Stephanie Conklin: What Medicaid Cuts Mean for Children in Our Classrooms

Stephanie Conklin, Pennsylvania

Come work a day in my classroom. Do the job on what you’re proposing the funding should be. Come in and show me how. It’s not possible.

Stephanie Conklin is a special education teacher for kindergarten and first grade students in the School District of Philadelphia who specializes in autistic support. She sees firsthand how Medicaid cuts affect more than just health care, they touch classrooms, educators and, more importantly, children. “Most of my students have Individualized Education Programs (IEPs) and they are all usually Medicaid eligible.”

Stephanie has an invitation for the people making decisions about school budgets and health care access: “Come work a day in my classroom,” she said. “Do the job on what you’re proposing the funding should be. Come in and show me how. It’s not possible.”

Medicaid is a crucial source of funding for schools. “It affects funding at the school level because we get access funds.” When parents give consent as part of the IEP process, schools can access Medicaid funding to help cover services like speech, occupational and physical therapy. The funds also allow schools to invest in technology that gives students the tools they need to learn and thrive.

In Stephanie’s classroom, those tools include iPads with communication apps that give nonverbal students a voice. “If you can’t communicate, how can you live?” she asked. These devices give her kids a way to express basic needs, make friends and fully participate in the classroom. “Having a device means everything,” she said.

But in recent years, she has seen the real consequences of funding declines. “A few years ago, we were able to purchase class sets of iPads for every special education classroom. This year, with more classrooms than ever, we received a few bags of fidget toys worth maybe $100 each,” she said. “That’s the reality of the cuts.”

The impact goes far beyond technology. Medicaid ensures children receive essential health care. Without it, families may skip doctor visits or delay vaccinations. “Kids don’t ask to be born, and they don’t ask to be born with disabilities. When they don’t have access to Medicaid assistance, they don’t get what they need.” Stephanie said. “They deserve access to health care.”

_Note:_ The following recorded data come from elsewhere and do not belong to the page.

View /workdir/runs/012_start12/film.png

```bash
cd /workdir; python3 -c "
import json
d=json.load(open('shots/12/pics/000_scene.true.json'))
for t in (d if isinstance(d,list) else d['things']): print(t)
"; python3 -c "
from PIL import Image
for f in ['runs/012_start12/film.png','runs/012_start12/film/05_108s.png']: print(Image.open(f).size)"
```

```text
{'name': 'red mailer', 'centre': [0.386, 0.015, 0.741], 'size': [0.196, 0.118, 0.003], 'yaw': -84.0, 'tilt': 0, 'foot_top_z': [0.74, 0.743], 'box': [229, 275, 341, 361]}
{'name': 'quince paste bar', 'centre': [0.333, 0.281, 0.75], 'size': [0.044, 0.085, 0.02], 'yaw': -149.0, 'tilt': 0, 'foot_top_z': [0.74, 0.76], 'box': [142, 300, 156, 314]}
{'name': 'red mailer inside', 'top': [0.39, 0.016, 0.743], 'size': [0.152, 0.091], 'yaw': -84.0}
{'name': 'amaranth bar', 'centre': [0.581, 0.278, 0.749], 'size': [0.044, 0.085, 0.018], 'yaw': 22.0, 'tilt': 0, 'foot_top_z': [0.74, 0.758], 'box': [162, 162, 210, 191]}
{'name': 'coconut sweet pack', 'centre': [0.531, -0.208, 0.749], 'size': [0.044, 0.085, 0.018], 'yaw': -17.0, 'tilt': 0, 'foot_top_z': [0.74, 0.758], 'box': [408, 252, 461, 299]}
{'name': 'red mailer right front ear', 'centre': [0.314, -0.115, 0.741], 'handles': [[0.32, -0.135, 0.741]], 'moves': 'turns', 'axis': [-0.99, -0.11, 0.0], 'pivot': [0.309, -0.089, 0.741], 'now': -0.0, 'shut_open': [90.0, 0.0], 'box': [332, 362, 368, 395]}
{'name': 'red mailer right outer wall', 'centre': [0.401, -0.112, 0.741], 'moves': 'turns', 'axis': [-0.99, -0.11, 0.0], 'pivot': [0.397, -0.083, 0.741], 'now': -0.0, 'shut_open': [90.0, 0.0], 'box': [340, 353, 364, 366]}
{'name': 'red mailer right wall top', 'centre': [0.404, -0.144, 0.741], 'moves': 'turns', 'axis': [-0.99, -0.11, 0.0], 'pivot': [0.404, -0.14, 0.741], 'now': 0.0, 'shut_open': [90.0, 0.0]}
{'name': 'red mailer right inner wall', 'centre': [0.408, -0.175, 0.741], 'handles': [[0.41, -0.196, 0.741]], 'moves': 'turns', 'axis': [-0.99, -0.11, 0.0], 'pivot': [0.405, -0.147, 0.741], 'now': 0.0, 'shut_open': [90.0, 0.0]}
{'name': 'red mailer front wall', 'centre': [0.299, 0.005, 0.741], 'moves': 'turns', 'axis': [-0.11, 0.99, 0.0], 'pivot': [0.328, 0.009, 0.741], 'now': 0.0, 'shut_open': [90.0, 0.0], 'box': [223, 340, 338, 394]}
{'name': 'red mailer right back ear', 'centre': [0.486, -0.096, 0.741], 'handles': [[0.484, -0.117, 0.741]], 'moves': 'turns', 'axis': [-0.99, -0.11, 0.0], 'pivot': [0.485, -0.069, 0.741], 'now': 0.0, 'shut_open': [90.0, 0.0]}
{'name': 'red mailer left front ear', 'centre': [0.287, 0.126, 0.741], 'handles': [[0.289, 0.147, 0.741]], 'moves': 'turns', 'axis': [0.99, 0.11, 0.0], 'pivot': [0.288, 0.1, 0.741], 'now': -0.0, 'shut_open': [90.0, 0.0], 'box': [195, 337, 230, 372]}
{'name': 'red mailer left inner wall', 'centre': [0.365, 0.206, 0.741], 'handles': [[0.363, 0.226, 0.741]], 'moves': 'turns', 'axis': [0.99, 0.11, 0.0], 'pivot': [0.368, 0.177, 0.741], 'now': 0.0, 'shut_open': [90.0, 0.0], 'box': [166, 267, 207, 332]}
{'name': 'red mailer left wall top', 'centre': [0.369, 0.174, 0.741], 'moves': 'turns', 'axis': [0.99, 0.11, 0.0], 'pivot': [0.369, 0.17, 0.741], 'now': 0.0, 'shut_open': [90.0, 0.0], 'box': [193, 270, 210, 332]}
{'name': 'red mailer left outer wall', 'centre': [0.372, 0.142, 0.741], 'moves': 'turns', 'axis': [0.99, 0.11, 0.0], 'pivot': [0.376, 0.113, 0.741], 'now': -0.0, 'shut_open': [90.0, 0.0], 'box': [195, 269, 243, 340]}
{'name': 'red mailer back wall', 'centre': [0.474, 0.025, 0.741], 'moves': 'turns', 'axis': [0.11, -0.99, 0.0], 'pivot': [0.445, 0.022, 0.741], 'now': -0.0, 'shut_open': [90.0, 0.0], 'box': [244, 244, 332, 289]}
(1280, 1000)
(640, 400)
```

She also sees the inequities that underfunded schools face when state and federal safety nets erode. “We have enough resources to distribute, but our distribution isn’t equal. When the funding is cut, the rich school districts can make up for it somewhere. But when the funding is cut in a lower income school district, like the Philadelphia school district where I work, then basic necessities are done without. It’s not fair. It’s not equitable.”

Teachers, Stephanie notes, are often left scrambling to fill the gaps. “When the funding gets cut, it trickles down. We’re the low man on the totem pole, our classrooms get less funding, the kids get less of what they need,” she said. “Teachers end up [paying] out of pocket for many things. Sometimes I’ll get donations from the church, but not every teacher has that available to them.”

Medicaid cuts aren’t just about numbers on a spreadsheet. They affect real children with real needs. Students who rely on Medicaid not just for health care, but for their ability to learn, grow, and connect with others. In Stephanie’s words, “They shouldn’t have to worry that their school doesn’t have any money. They’re kids.”